Bolan dropped his voice in return. “Cadet?”
“Sergeant, please don’t call me Donkey Kong. It takes a fistfight every year at the start of school to scrape that one off.”
“I wouldn’t do that to you, Cadet. We’ll keep it Don King.”
The cadet looked confusedly for the rub. “But, Sergeant, that’s my name.”
“Don King,” Bolan prompted. “The Rumble in the Jungle? The Thrilla in Manila?”
Cadet King stared at Bolan vacantly.
“The Sign from God hairstyle?” Bolan tried. He was becoming painfully aware of the fact that it had been some time since he had spent any quality time with the latest generation of America. “Fine, what’s your real name?”
“Sergeant?”
“You’re second-generation Chinese.”
“Yes, Sergeant. My parents came from Taiwan.”
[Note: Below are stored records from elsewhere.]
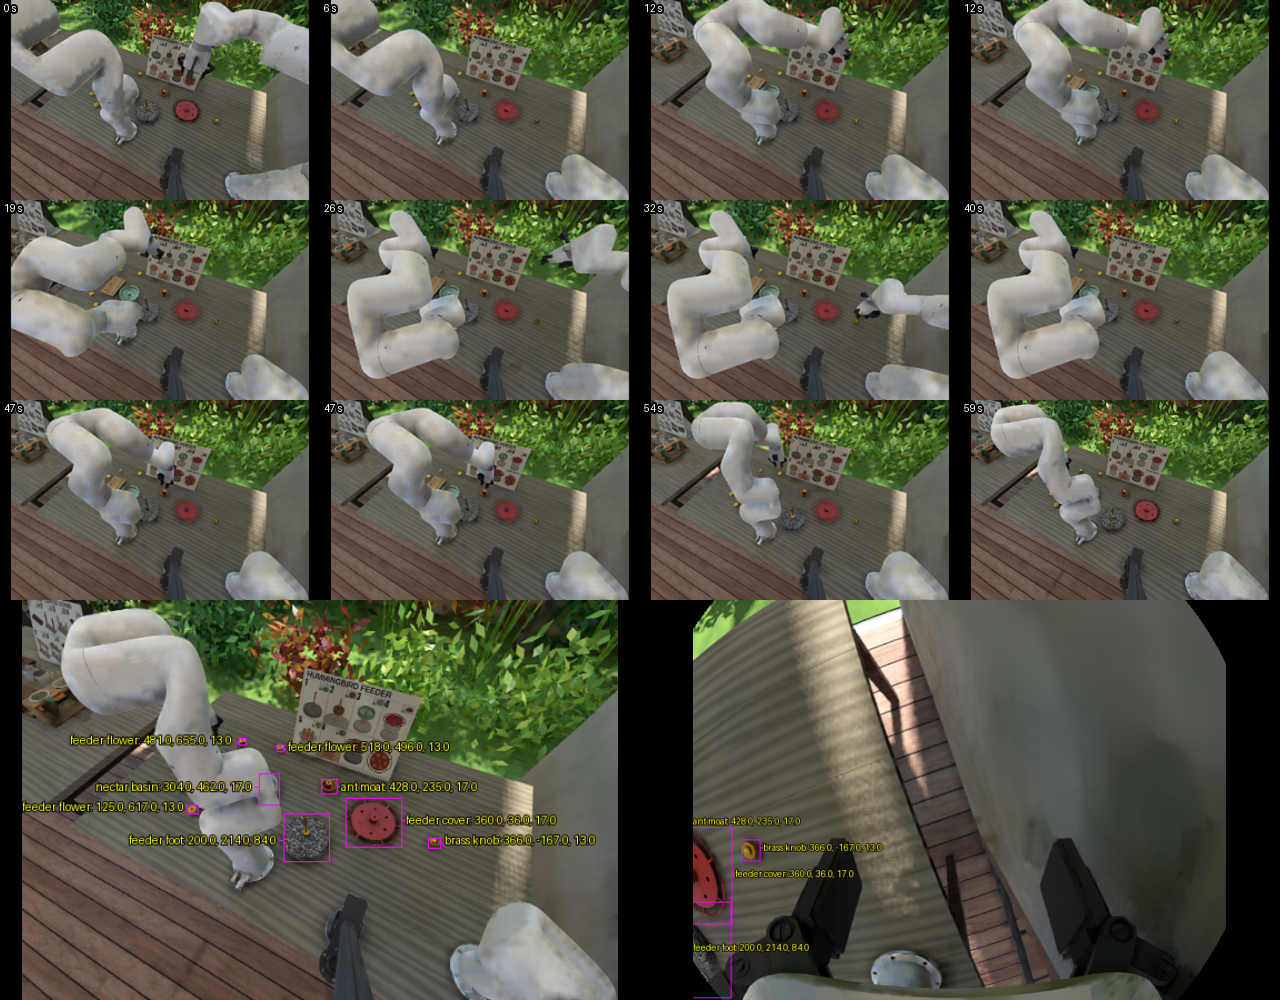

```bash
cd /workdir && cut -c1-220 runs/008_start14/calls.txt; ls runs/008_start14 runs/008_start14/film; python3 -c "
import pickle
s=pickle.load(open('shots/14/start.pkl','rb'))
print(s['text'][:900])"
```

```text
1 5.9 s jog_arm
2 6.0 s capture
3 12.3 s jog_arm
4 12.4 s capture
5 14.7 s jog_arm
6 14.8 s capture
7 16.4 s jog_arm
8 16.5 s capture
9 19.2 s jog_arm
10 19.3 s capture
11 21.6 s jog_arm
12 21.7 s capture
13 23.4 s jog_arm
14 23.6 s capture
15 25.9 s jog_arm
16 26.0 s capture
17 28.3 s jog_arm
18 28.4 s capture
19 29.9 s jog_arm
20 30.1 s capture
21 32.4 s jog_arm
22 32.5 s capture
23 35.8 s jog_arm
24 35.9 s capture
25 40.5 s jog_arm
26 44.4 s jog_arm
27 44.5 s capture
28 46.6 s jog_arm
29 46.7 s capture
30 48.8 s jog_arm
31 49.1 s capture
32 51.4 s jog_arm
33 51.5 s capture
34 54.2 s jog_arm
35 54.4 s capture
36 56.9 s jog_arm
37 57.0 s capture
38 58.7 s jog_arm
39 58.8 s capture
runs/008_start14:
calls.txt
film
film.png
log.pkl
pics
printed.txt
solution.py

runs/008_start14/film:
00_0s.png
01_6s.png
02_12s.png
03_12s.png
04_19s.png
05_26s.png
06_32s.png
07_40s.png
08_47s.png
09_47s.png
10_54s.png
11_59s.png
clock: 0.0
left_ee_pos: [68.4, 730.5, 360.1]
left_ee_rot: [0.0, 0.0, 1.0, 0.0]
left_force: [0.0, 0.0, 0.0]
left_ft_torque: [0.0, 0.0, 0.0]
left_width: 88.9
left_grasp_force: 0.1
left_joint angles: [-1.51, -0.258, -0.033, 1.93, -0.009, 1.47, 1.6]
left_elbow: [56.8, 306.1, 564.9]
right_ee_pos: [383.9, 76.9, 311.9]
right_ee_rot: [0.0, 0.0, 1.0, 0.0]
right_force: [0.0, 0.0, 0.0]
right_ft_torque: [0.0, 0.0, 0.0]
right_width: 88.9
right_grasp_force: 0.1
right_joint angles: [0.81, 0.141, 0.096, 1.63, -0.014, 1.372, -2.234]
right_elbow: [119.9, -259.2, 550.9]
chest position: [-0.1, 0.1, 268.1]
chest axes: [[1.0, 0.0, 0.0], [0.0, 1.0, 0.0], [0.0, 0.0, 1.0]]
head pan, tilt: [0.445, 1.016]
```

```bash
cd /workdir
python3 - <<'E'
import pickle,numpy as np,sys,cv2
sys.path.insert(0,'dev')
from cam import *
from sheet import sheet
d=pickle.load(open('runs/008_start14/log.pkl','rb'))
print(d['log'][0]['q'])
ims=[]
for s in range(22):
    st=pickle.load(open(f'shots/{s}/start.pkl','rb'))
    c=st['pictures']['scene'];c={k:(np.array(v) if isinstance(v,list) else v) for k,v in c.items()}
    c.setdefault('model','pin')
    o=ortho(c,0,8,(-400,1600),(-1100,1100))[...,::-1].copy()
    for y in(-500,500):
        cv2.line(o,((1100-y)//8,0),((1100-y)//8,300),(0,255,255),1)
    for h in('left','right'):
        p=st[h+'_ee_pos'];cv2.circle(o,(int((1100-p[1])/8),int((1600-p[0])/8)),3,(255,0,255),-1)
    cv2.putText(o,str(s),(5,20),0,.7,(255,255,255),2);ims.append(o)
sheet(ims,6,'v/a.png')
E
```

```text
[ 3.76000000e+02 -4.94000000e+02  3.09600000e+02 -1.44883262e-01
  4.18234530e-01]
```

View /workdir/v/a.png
“So ‘Donald’ is the American name they picked for you. Chinese put the family name first and the given second. That makes your family name King. What’s your real name, Cadet?”
The cadet sighed painfully. “Dong, Sergeant.”
“Donger, I tried to be merciful.”
Cadet King rolled his eyes. “I knew it.”
Bolan lunged. “I will roll your eyes right out of your head, Donger!”
Cadet King snapped to attention. “Cadet Donger! Ready for duty, Sergeant!”
Bolan came to the last cadet in line. If he hadn’t looked down, he might have missed him. The cadet was clearly Indian or Pakistani. The young man just cracked five foot two, and if he was more than ninety-eight pounds dripping wet Bolan would be surprised. He read the young man’s moniker.
The cadet just barely kept his shoulders from sagging.